Supostas falhas na denúncia do Ministério Público serão usadas pela defesa de Marcos Valério para "derrubar" elementos da acusação. Limitações no texto que aborda o crime de lavagem de dinheiro na peça do Ministério Público se tornaram trunfos nas mãos dos advogados do empresário para aliviar a pena de Valério em caso de condenação. De acordo com Marcelo Leonardo, a tese de lavagem de dinheiro não se sustentará no decorrer do julgamento por erro da denúncia do MP. Segundo o advogado do empresário, a peça não estabelece qual é o "crime antecedente".

Até maio deste ano, as leis estabeleciam que a caracterização do crime de lavagem de dinheiro ocorreria após um primeiro julgamento apontando o dinheiro em questão como oriundo de fontes ilegais. "A lei estabelece quais são os crimes antecedentes, de onde viria o dinheiro. A lavagem teria que ter a operação de ocultação do dinheiro e indicar os recursos voltando depois à economia formal", alega o advogado.

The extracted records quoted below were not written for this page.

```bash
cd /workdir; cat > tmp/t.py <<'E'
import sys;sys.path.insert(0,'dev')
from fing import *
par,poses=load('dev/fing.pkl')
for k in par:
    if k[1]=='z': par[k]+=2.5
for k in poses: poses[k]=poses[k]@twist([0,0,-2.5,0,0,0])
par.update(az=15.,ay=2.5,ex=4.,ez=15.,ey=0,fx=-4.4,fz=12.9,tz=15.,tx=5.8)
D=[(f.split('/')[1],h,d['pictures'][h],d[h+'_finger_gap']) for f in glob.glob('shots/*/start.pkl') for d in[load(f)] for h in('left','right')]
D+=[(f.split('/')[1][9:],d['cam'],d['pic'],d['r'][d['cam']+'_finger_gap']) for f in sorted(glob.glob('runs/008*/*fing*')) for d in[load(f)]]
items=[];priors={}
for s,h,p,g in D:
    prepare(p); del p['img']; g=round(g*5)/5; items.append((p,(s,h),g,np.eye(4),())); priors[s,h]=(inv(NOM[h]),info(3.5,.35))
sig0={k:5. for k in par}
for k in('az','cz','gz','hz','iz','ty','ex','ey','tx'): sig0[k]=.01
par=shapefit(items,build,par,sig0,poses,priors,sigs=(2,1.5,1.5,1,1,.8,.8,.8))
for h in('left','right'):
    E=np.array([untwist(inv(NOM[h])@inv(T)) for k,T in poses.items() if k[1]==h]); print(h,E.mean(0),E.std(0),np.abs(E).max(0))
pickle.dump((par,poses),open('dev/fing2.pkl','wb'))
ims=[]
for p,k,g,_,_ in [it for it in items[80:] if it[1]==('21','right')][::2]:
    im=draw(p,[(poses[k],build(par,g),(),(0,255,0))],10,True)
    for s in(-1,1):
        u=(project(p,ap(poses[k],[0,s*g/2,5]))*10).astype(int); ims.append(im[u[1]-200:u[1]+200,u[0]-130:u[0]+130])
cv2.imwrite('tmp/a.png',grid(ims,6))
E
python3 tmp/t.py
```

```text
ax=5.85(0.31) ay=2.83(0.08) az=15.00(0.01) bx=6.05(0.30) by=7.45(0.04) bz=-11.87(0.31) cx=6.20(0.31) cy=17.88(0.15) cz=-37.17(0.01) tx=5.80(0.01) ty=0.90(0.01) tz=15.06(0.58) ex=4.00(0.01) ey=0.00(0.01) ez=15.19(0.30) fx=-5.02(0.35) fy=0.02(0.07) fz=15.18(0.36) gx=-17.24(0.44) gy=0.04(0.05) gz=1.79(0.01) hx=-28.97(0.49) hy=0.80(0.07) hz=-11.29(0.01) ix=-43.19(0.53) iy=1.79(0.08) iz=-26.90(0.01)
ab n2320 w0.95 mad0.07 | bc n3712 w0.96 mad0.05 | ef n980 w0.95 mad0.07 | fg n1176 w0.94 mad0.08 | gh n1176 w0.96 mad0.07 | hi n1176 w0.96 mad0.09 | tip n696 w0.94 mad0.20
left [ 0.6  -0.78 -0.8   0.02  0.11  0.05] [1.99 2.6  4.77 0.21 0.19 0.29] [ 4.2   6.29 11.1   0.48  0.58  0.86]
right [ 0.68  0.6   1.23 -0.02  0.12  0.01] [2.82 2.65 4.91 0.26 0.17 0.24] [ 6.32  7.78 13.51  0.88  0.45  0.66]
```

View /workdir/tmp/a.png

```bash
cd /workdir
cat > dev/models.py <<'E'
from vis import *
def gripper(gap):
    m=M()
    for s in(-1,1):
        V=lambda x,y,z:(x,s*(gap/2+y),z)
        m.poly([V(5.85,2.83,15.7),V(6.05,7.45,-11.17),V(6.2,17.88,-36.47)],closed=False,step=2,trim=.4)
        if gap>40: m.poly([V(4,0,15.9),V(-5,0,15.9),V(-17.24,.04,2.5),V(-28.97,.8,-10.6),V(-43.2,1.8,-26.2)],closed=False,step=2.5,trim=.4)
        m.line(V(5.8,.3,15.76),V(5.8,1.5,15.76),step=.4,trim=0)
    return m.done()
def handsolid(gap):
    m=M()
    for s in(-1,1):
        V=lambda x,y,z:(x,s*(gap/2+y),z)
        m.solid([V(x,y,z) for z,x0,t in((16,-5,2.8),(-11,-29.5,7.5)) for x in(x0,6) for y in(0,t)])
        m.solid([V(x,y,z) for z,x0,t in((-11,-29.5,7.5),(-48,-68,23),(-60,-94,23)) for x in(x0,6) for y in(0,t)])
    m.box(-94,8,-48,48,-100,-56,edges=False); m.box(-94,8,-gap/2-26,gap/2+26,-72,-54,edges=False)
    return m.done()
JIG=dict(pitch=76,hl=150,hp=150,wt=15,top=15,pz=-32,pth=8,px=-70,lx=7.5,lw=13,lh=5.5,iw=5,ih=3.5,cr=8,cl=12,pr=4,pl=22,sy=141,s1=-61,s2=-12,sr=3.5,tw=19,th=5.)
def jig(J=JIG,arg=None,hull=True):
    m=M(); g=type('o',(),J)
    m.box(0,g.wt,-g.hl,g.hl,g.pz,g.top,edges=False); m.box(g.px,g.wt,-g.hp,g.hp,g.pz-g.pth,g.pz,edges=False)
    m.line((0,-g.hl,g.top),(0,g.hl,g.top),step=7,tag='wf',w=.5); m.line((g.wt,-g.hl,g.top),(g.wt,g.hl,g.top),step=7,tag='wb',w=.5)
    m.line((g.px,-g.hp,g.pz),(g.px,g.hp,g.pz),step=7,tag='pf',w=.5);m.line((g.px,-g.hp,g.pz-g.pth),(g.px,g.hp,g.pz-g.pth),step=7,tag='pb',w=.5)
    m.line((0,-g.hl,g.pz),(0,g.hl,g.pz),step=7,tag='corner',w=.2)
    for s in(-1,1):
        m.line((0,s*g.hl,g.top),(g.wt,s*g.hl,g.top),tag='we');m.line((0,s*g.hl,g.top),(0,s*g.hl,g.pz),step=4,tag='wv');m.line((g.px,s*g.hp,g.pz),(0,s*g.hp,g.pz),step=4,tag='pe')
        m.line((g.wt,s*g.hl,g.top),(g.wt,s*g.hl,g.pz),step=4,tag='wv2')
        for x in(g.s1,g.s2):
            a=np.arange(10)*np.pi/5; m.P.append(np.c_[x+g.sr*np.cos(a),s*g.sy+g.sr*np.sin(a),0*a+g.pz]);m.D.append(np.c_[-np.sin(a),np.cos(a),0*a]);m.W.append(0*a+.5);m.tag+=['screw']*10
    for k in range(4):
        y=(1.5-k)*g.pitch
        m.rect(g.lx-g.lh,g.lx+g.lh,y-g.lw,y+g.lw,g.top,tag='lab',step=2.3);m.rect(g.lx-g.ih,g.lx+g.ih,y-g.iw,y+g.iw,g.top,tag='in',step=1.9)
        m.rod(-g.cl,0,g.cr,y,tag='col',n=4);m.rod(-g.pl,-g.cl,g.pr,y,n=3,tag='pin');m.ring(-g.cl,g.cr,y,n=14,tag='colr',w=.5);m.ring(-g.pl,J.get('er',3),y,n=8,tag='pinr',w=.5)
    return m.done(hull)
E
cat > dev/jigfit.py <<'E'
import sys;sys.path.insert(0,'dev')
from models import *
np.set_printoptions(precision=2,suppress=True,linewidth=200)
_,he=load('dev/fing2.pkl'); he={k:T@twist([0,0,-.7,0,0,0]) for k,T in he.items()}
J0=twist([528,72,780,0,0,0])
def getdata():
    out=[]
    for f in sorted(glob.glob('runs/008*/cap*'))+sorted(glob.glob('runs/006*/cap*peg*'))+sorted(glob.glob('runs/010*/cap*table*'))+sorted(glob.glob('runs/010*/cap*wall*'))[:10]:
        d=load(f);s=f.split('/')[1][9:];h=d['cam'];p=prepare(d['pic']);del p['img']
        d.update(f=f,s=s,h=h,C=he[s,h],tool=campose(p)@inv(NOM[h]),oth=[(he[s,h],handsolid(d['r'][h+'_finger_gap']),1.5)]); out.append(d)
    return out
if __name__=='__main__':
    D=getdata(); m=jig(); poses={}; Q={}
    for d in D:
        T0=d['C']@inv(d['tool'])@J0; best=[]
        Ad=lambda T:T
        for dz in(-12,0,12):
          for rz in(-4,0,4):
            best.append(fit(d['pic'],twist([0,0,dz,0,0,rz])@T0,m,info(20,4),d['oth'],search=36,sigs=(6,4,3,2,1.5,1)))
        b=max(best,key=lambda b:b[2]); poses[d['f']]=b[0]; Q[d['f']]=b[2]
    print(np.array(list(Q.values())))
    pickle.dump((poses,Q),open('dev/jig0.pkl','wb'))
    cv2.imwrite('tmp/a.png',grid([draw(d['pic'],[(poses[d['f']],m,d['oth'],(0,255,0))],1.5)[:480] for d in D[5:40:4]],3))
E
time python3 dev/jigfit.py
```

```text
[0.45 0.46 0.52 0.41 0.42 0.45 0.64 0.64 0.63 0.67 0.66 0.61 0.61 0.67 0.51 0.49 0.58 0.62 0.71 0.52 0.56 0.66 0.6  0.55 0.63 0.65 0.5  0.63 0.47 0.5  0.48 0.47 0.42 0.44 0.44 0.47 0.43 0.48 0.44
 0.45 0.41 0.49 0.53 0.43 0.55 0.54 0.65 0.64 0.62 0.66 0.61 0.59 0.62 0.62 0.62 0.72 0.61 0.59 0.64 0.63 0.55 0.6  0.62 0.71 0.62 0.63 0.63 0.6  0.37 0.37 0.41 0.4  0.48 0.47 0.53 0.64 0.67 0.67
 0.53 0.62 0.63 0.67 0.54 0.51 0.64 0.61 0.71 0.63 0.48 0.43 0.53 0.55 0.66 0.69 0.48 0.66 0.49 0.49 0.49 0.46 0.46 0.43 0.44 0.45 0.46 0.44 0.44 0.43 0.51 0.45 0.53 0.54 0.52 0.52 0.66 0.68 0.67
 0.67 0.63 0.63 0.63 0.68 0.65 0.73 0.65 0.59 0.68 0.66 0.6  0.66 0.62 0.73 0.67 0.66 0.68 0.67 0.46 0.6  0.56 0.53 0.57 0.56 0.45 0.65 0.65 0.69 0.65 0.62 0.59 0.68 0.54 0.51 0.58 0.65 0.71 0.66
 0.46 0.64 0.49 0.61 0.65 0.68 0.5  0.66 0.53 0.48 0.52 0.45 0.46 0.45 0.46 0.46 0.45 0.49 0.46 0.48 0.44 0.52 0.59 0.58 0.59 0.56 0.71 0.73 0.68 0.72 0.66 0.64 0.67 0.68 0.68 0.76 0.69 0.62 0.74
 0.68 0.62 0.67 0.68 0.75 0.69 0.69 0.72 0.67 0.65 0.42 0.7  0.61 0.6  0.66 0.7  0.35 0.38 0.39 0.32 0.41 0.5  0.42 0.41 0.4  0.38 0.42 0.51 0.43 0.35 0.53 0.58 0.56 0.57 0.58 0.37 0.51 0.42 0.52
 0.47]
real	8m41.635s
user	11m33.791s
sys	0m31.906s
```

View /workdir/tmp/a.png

Um magistrado ouvido pelo Correio corroborou a argumentação do advogado de Valério. "É muito difícil você ter uma lavagem se o Ministério Público não indicar o crime antecedente. No caso da Ação Penal nº 470, o crime antecedente está sendo julgado com o crime de lavagem." Assim, o advogado avalia que o empresário poderia receber condenação apenas por crime eleitoral. "O que nós entendemos que aconteceu foi o caixa dois de campanha."

Nós temos precedentes de todos os ministros (sobre o duplo grau de jurisdição). Foi formulado o pedido de desmembramento, colocado fora do plano da Constituição"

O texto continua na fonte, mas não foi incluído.